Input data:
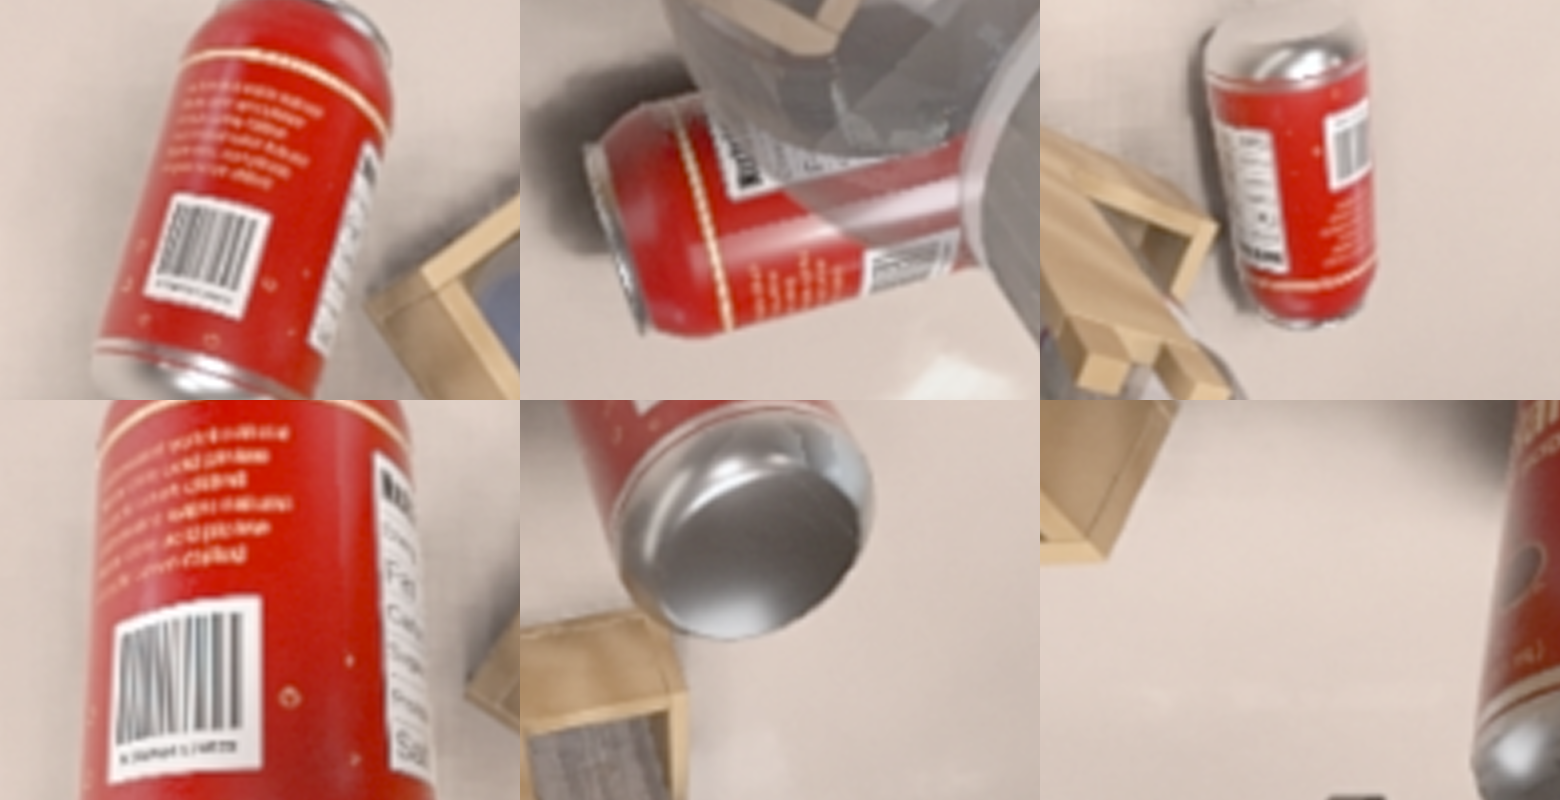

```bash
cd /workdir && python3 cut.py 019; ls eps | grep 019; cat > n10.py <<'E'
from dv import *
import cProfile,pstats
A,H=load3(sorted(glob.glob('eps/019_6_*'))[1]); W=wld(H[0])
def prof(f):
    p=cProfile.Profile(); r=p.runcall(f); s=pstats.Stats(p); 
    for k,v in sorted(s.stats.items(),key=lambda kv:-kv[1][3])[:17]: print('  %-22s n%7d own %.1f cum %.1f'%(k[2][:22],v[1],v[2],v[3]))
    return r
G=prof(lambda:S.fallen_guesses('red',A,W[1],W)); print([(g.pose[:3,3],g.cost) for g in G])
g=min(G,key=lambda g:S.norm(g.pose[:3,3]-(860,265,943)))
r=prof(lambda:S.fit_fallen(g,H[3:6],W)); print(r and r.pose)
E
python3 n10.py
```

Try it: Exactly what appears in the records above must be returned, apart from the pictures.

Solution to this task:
```bash
cd /workdir && python3 cut.py 019; ls eps | grep 019; cat > n10.py <<'E'
from dv import *
import cProfile,pstats
A,H=load3(sorted(glob.glob('eps/019_6_*'))[1]); W=wld(H[0])
def prof(f):
    p=cProfile.Profile(); r=p.runcall(f); s=pstats.Stats(p); 
    for k,v in sorted(s.stats.items(),key=lambda kv:-kv[1][3])[:17]: print('  %-22s n%7d own %.1f cum %.1f'%(k[2][:22],v[1],v[2],v[3]))
    return r
G=prof(lambda:S.fallen_guesses('red',A,W[1],W)); print([(g.pose[:3,3],g.cost) for g in G])
g=min(G,key=lambda g:S.norm(g.pose[:3,3]-(860,265,943)))
r=prof(lambda:S.fit_fallen(g,H[3:6],W)); print(r and r.pose)
E
python3 n10.py
```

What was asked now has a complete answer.